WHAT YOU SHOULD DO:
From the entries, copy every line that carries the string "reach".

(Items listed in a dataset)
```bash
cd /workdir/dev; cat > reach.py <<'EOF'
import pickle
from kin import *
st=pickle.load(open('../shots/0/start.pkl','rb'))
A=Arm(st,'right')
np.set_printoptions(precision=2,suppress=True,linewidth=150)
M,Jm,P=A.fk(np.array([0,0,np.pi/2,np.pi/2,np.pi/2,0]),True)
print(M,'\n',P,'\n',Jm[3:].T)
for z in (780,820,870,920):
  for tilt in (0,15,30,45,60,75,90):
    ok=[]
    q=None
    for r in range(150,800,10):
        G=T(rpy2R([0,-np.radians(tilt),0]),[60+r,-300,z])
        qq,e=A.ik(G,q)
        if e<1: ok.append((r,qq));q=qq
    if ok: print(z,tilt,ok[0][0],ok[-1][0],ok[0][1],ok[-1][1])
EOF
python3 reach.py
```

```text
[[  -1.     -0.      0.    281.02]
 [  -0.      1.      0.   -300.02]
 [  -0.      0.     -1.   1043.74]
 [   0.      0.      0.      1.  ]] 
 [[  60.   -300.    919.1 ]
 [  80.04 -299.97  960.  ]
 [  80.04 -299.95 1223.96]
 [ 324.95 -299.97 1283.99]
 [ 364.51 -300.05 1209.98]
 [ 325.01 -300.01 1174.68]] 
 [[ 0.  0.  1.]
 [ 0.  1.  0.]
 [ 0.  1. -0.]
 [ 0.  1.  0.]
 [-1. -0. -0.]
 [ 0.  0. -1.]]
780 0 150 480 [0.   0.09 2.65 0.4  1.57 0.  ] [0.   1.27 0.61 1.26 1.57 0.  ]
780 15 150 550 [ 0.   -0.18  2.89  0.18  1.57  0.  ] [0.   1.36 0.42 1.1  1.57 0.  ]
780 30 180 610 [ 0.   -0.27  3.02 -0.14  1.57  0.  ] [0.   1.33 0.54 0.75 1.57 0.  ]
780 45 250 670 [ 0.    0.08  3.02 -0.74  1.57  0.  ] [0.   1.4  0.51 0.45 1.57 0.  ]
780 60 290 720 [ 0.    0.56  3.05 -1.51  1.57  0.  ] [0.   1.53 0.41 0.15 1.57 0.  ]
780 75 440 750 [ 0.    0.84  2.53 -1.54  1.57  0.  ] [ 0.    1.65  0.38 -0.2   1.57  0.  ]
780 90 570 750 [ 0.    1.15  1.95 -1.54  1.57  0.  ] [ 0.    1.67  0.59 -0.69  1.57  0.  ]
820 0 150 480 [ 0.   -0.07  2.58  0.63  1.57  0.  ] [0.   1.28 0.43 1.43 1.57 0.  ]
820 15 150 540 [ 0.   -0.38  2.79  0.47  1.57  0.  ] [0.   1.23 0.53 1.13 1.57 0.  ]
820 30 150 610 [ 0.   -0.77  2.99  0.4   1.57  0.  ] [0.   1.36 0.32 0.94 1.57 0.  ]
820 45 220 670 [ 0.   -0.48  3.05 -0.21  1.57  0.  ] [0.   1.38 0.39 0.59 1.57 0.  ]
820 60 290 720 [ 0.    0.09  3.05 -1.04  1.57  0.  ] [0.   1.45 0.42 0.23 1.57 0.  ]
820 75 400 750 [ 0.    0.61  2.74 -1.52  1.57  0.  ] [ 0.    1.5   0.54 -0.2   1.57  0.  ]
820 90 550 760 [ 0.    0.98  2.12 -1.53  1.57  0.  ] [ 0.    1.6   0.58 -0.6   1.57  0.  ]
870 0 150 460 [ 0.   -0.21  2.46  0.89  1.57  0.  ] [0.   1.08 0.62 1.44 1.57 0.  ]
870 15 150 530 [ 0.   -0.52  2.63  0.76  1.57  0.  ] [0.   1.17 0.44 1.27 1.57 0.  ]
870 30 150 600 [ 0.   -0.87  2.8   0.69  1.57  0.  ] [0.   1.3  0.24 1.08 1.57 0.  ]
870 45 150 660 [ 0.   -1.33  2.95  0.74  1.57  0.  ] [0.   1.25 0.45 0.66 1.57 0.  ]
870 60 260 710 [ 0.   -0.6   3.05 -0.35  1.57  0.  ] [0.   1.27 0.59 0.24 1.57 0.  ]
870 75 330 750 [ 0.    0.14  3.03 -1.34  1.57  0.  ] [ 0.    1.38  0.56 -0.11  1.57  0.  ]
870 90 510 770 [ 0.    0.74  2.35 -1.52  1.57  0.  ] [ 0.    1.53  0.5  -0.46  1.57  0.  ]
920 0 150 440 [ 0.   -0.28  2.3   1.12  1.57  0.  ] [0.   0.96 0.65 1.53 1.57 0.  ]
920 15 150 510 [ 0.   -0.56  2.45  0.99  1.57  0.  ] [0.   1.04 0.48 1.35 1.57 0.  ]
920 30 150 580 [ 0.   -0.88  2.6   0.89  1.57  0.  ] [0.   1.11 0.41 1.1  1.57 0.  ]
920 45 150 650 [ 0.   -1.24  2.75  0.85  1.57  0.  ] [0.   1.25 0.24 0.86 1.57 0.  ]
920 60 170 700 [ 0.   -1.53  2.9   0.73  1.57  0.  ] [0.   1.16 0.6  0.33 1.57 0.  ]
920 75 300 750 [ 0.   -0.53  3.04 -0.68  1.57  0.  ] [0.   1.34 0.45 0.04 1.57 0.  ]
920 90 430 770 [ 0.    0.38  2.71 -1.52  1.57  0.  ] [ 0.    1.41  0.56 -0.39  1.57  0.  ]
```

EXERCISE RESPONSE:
cd /workdir/dev; cat > reach.py <<'EOF'
python3 reach.py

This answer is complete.